BrianW Report 10 Mar 2013 20:49

Memories:
"Ind Coope John Bull bitter Eastern National, ten shilling notes, £ s d coins, Sarfend lights, Berni Inns, Ford Anglia, Cortina, Romford Market ( still going ), the Odeon (closed, sob)"

Ind Coope generators originally supplied the electricity to the house where I was brought up. The brewery has its own siding with a little shunting engine that took the trucks to and from the main line on the viaduct.
I went to secondary school on Eastern national.My parents' first two cars were Anglias, one 1949 vintage and the reverse slope back window 105E next about 1962.
My first car was a side-valve E93A Popular (or was it an Anglia?) which used almost as much oil as petrol and had as much fibreglass in the bodywork as steel.
I then had my dad's Anglia and then progressed to a Cortina. Neither of those were not actually bad cars for the money.
Romford market used to be a country cattle market but when the Harold Hill estate was built that closed. Romford is now just an extension of the East End : rubbish.
The Odeon and Gaumont cinemas were regular haunts: Odeon mainly with parents as a treat, Gaumont for Saturday morning flicks.

RolloTheRed

RolloTheRed Report 10 Mar 2013 21:19

My mother was an SRN nurse with the maternity unit at Oldchurch hospital for some years. She may have met some of the people here in their early days lol.

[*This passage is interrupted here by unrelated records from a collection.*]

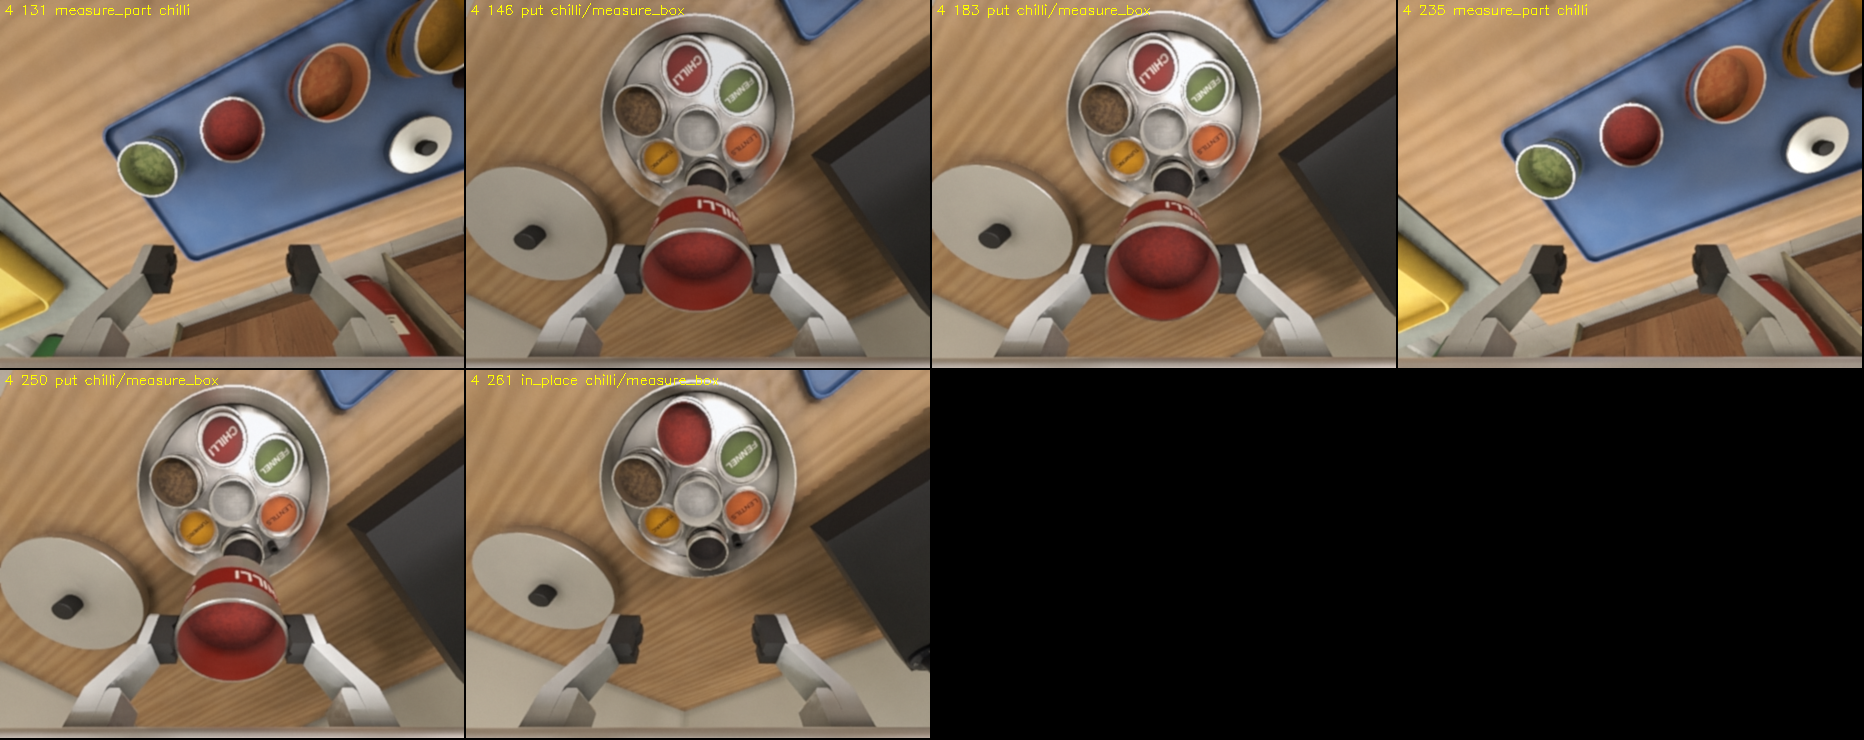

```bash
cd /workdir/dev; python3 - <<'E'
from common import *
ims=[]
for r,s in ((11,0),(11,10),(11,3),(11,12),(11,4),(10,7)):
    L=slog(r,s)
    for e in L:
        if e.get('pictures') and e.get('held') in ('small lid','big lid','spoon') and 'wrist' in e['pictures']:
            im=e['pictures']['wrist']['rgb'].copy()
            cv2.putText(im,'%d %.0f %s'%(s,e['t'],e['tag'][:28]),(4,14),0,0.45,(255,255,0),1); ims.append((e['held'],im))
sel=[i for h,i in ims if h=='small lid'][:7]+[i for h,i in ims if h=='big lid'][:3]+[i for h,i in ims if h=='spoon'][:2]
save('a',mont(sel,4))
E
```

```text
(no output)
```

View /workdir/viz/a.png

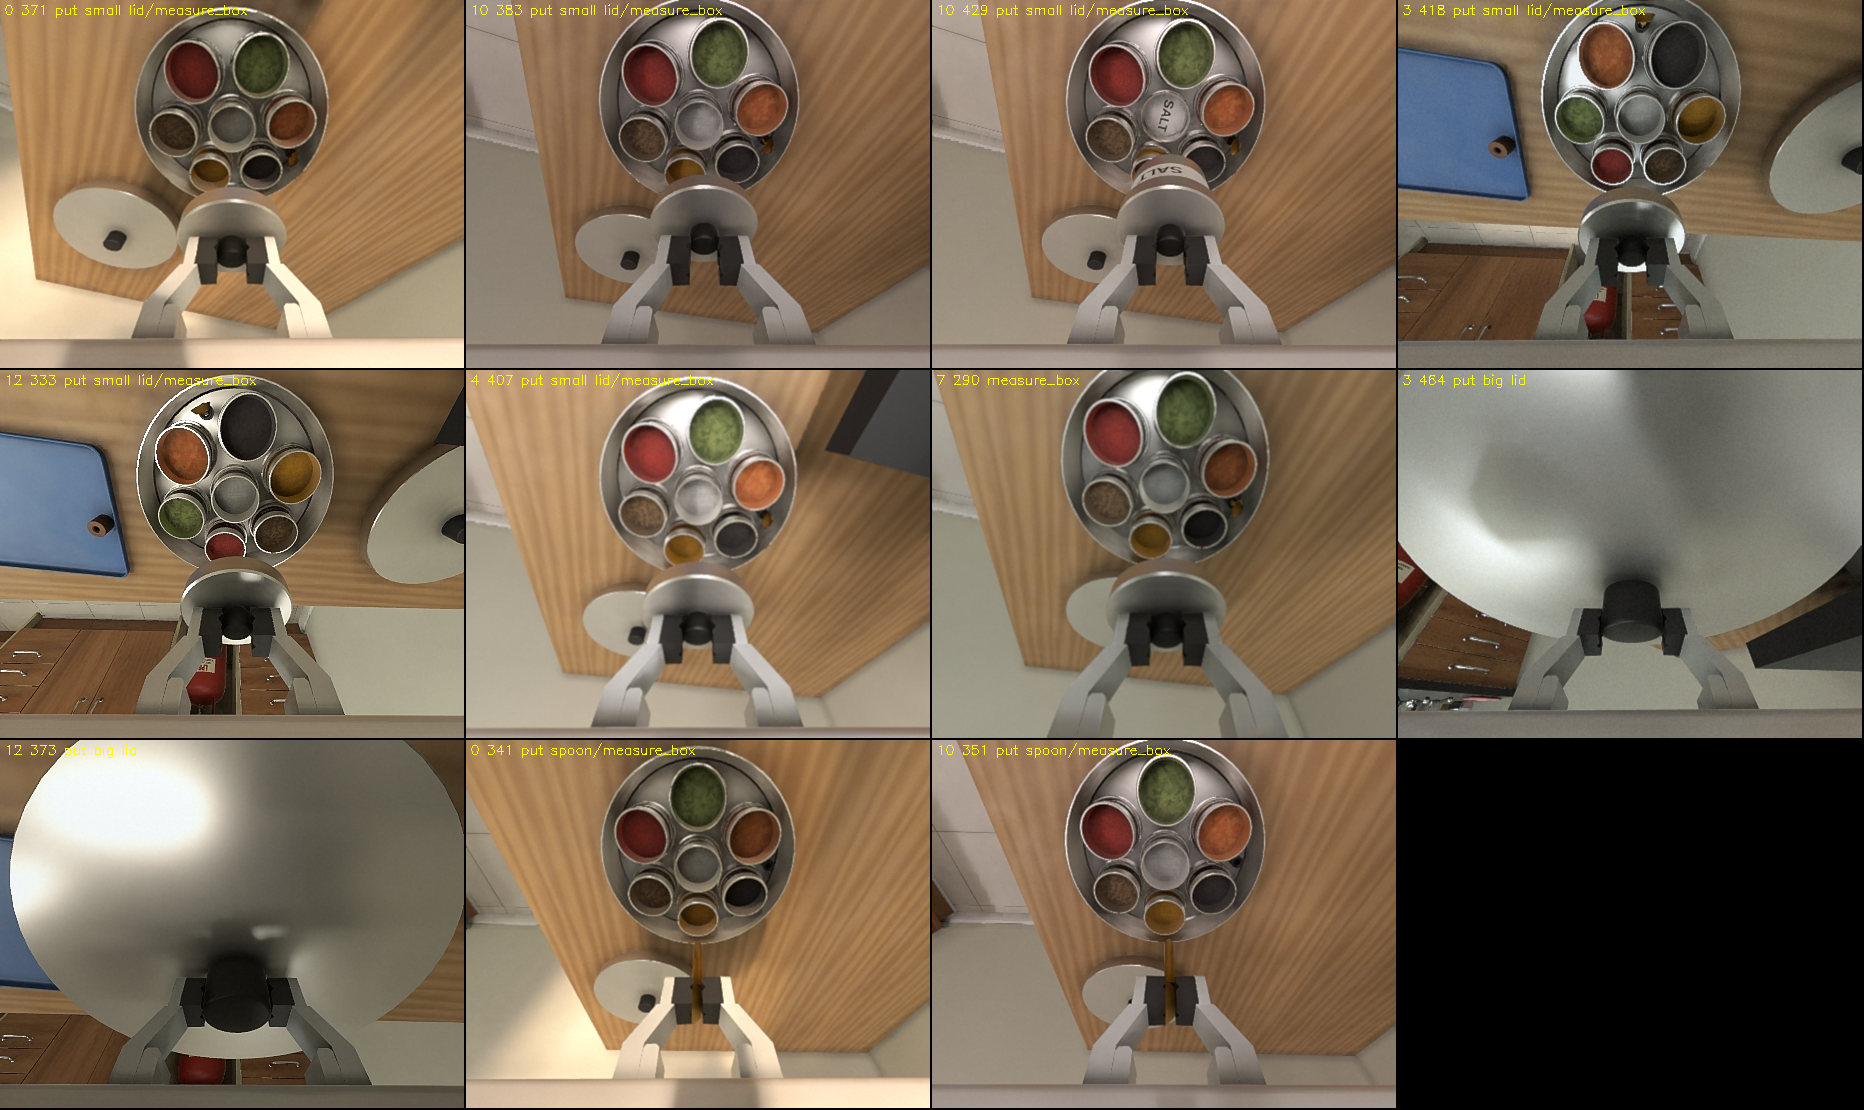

FIO those who do not know Essex the old place has been trashed and replaced with a shiny new PFI hospital called Queens. Just like in Nottingham. Very long waits, just like in Nottingham.



Silly Sausage

Silly Sausage Report 10 Mar 2013 21:26

My Dad had a ford Pop infact I watched the programe after the film which gave a history of the Ford Dagenham plant and I squealed with delight when I saw the ford pop :-D

jax

jax Report 10 Mar 2013 21:36

There were two cinemas when I lived in Romford ABC and the Odeon...Oldchurch hospital was about half a mile from where I lived and the new Queen hospital looks like it is on the land where Oldchurch park was, where I spent much of my childhood playing.

Rush Green had the maternity unit from the late 60s another good playing area demolished and replaced with houses

Kense

Kense Report 10 Mar 2013 21:49

Only two cinemas for Romford, Jax? That doesn't seem enough to me.

At Southend I can remember ten, not including Shoebury and Leigh), they were Odeon, Gaumont, Ritz, Civic, Metropole(Essoldo), Mascot, Garons, Plaza, Rivoli and Strand.